Christine M. Hunter, Hal Caswell, Michael C. Runge, Eric V. Regehr, Steve C. Amstrup, Ian Stirling

Abstract

The polar bear (Ursus maritimus) depends on sea ice for feeding, breeding, and movement. Significant reductions in Arctic sea ice are forecast to continue because of climate warming. We evaluated the impacts of climate change on polar bears in the southern Beaufort Sea by means of a demographic analysis, combining deterministic, stochastic, environment-dependent matrix population models with forecasts of future sea ice conditions from IPCC general circulation models (GCMs). The matrix population models classified individuals by age and breeding status; mothers and dependent cubs were treated as units. Parameter estimates were obtained from a capture-recapture study conducted from 2001 to 2006. Candidate statistical models allowed vital rates to vary with time and as functions of a sea ice covariate. Model averaging was used to produce the vital rate estimates, and a parametric bootstrap procedure was used to quantify model selection and parameter estimation uncertainty.
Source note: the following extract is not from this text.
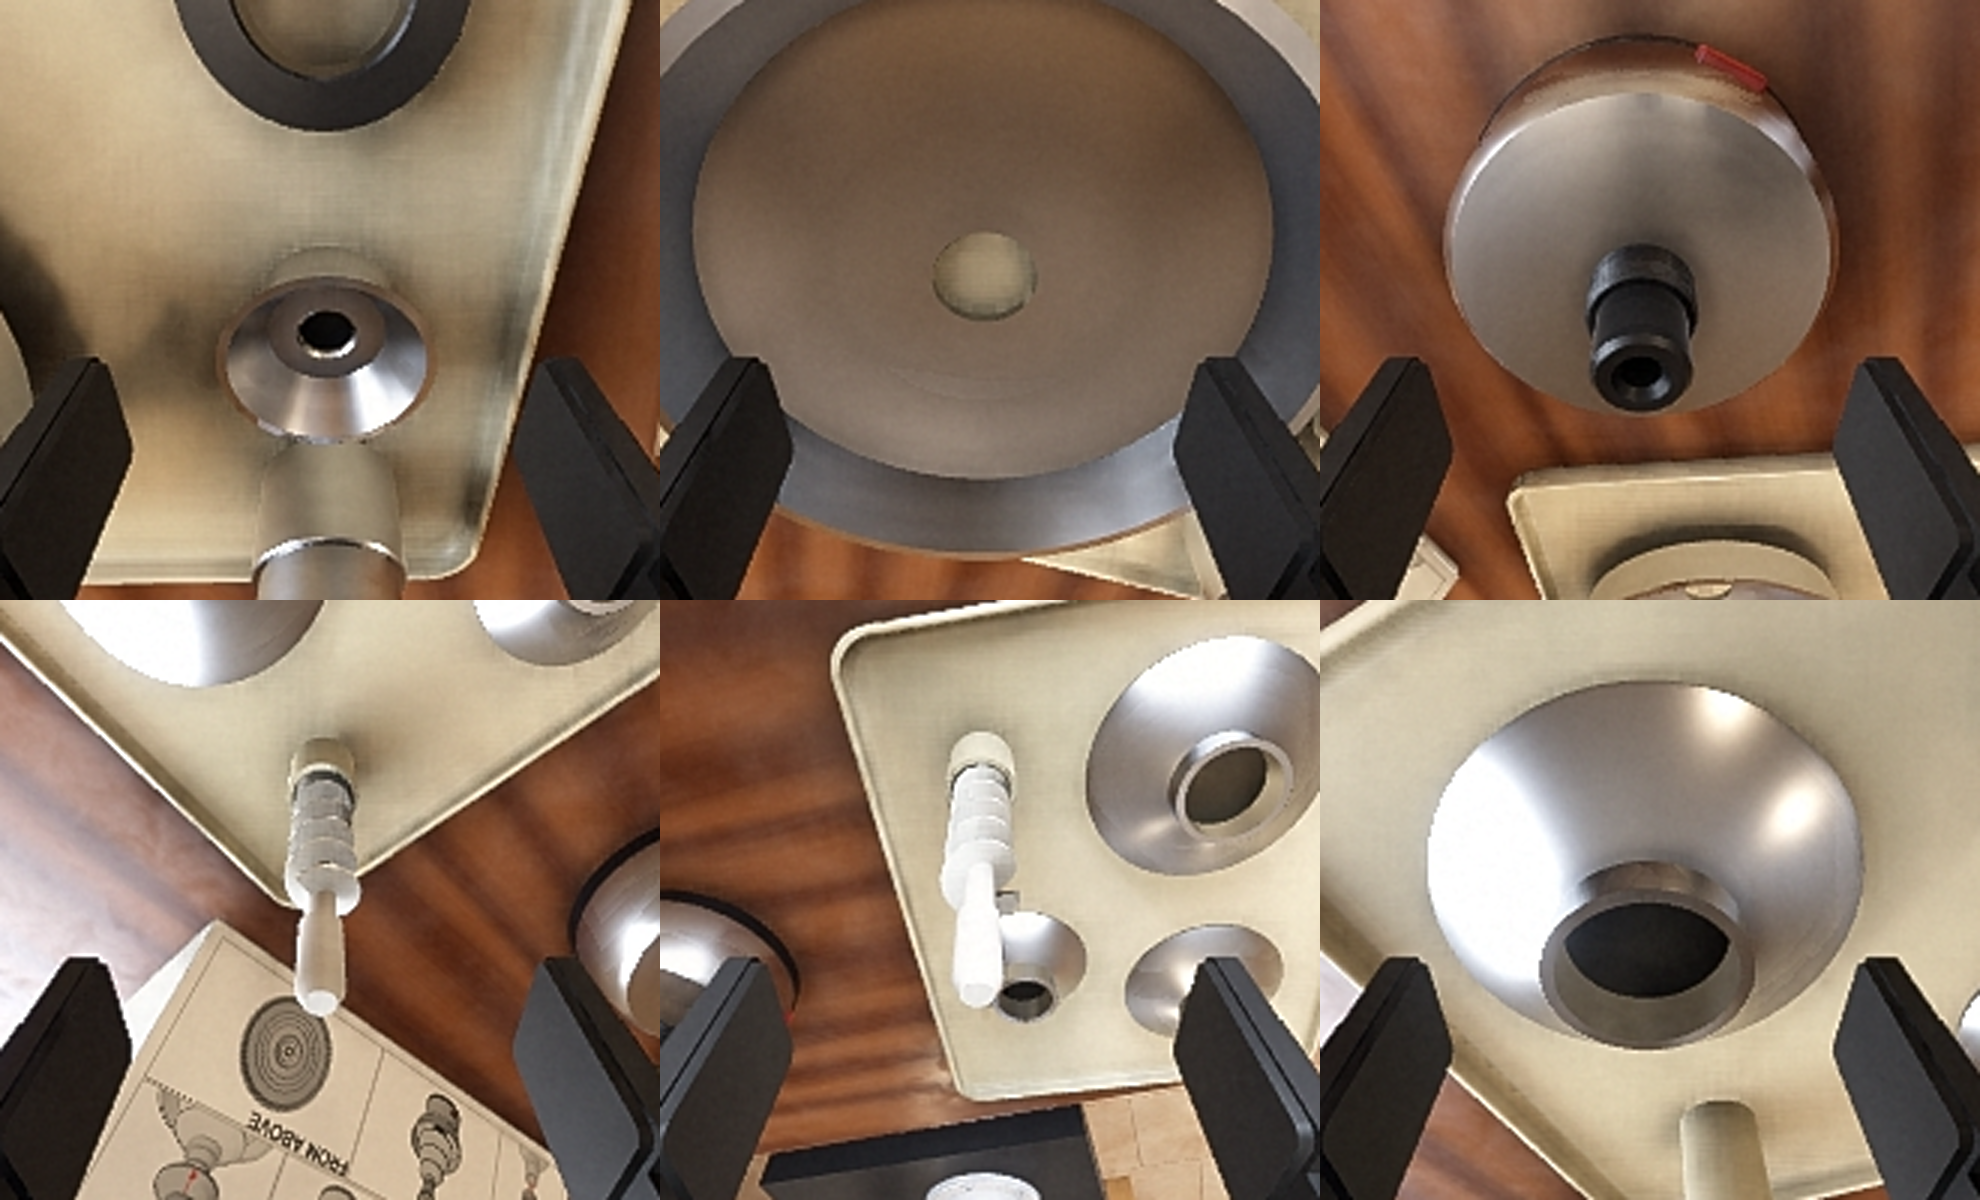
Deterministic models projected population growth in years with more extensive ice coverage (2001-2003) and population decline in years with less ice coverage (2004-2005). LTRE (life table response experiment) analysis showed that the reduction in lambda in years with low sea ice was due primarily to reduced adult female survival, and secondarily to reduced breeding. A stochastic model with two environmental states, good and poor sea ice conditions, projected a declining stochastic growth rate, log lambdas, as the frequency of poor ice years increased. The observed frequency of poor ice years since 1979 would imply log lambdas approximately - 0.01, which agrees with available (albeit crude) observations of population size. The stochastic model was linked to a set of 10 GCMs compiled by the IPCC; the models were chosen for their ability to reproduce historical observations of sea ice and were forced with "business as usual" (A1B) greenhouse gas emissions. The resulting stochastic population projections showed drastic declines in the polar bear population by the end of the 21st century. These projections were instrumental in the decision to list the polar bear as a threatened species under the U.S. Endangered Species Act.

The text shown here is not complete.